The spatial distribution of carbon emissions exhibits a clear northeast-southwest orientation, with the emissions centroid gradually shifting toward the south and west. This spatial evolution is closely linked to regional economic development patterns and national policy orientations.
A key driver of this trend is the disparity in regional economic development. Economic development is the main factor affecting the growth of carbon emissions from urban public transportation. Differences in geographic conditions, economic environment and development strategies across China have led to different regional economic growth patterns (Minarta and Ko, 2024). Carbon emissions from public transportation are mainly concentrated in China’s highly economically developed regions, which are economically developed, densely populated, and have high transportation demand, leading to a significant increase in public transportation traffic-related carbon emissions. Southern and eastern China have seen accelerated urbanization and rapid economic growth in recent years, with a concomitant increase in demand for public transport, leading to a rise in carbon emissions. For example, GDP growth rates in economic zones such as the Yangtze River Delta and Pearl River Delta are significantly higher than the national average, and the expansion of public transportation networks (the increase in subway and bus lines) has directly pushed up emissions. This phenomenon is in line with the Environmental Kuznets Curve (EKC) theory (Wang Q. et al., 2024), which states that in the early stages of economic development, environmental pressures increase with economic growth, but after reaching a certain level, environmental quality is expected to improve with technological advances and policy interventions (He et al., 2023).

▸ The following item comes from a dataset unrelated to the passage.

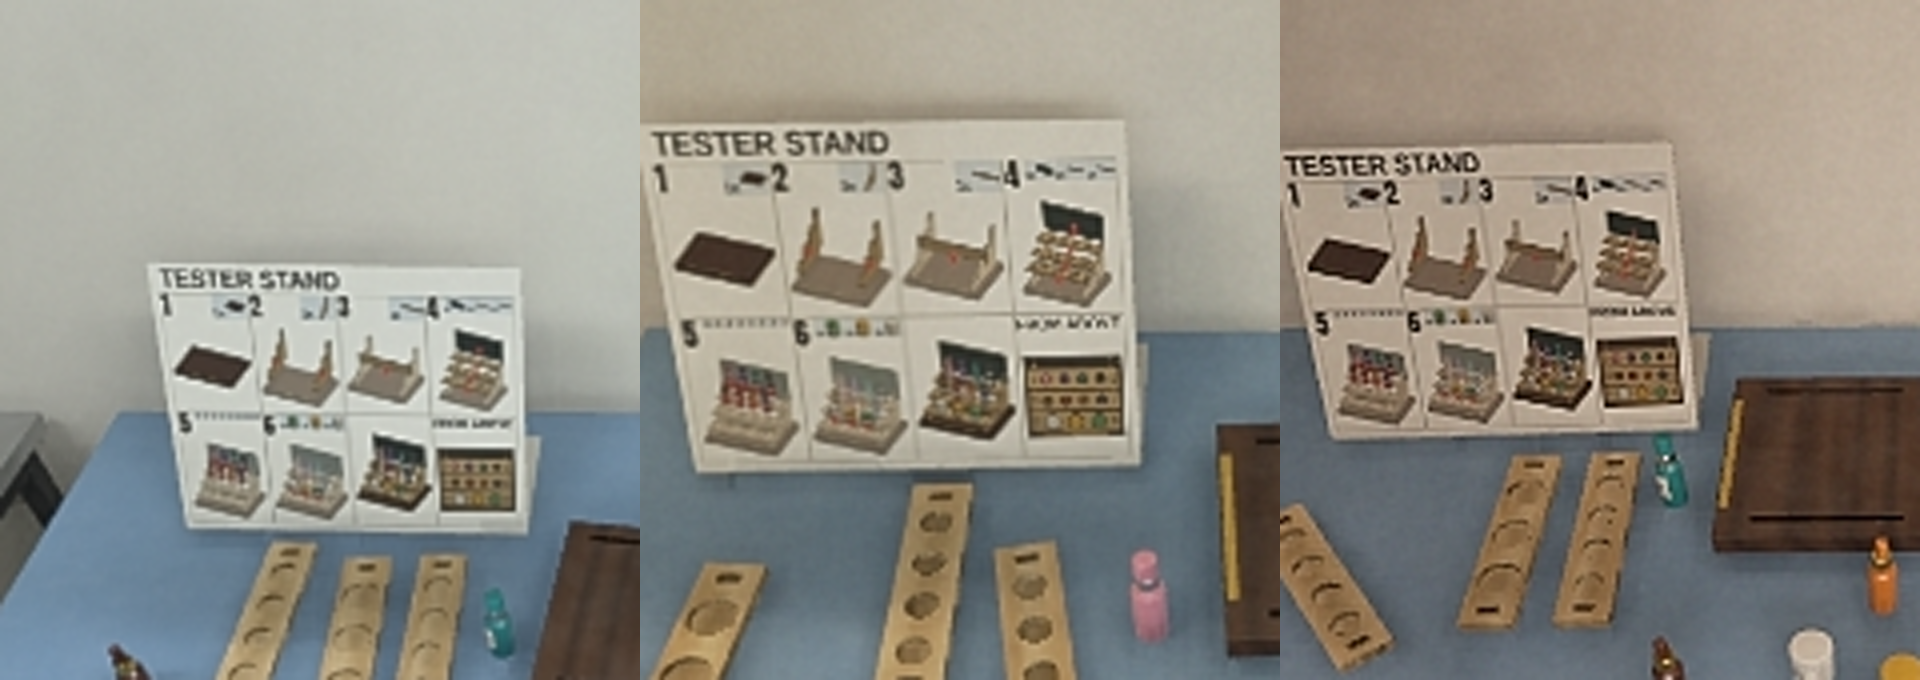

Policy interventions have also significantly influenced the spatial distribution of carbon emissions from public transportation. For example, the Western Development and the Belt and Road Initiative have promoted the construction of transportation infrastructure in the central and western regions, and between 2020 and 2022, China has built several new high-speed railways and urban rail lines in the central and western regions, expanding the coverage and utilization of public transportation (Xia et al., 2025). However, this has also brought about a short-term increase in carbon emissions. In the future, policy design will need to seek a balance between economic development and emission reduction targets, for example, by promoting low-carbon transportation technologies to ease the pressure on emissions.
5.2 Decoupling effects between economic growth and public transpotation carbon emissions
From 2018 to 2022, different city classes exhibited distinct decoupling patterns between public transportation carbon emissions and economic growth, reflecting variations in developmental stages, governance capacity, and external influences such as policy orientation, technological advances, and epidemics. Tier-1cities and megacities (Class I) followed a complex trajectory. In the early years, the rapid expansion of transit networks led to increases in ridership, service mileage, and associated emissions. However, the implementation of “Carbon Peak” and “Green Mobility” policies (Zhan et al., 2024), along with targeted investments in new energy vehicles, direct current (DC) traction systems, and intelligent dispatch technologies, gradually restructured travel patterns. Prioritization of bus systems and the extension of urban rail contributed to a shift toward more sustainable mobility modes, resulting in a strong decoupling effect by 2021–2022. In contrast, economically vibrant provincial capitals and regional centers (Class II) experienced a more consistent and smooth decoupling process. Under the guidance of green transport objectives outlined in the 14th Five-Year Plan, these cities expanded charging infrastructure, accelerated fleet electrification, and improved multimodal interchanges. Consequently, carbon intensity declined steadily, and strong decoupling was achieved by 2022.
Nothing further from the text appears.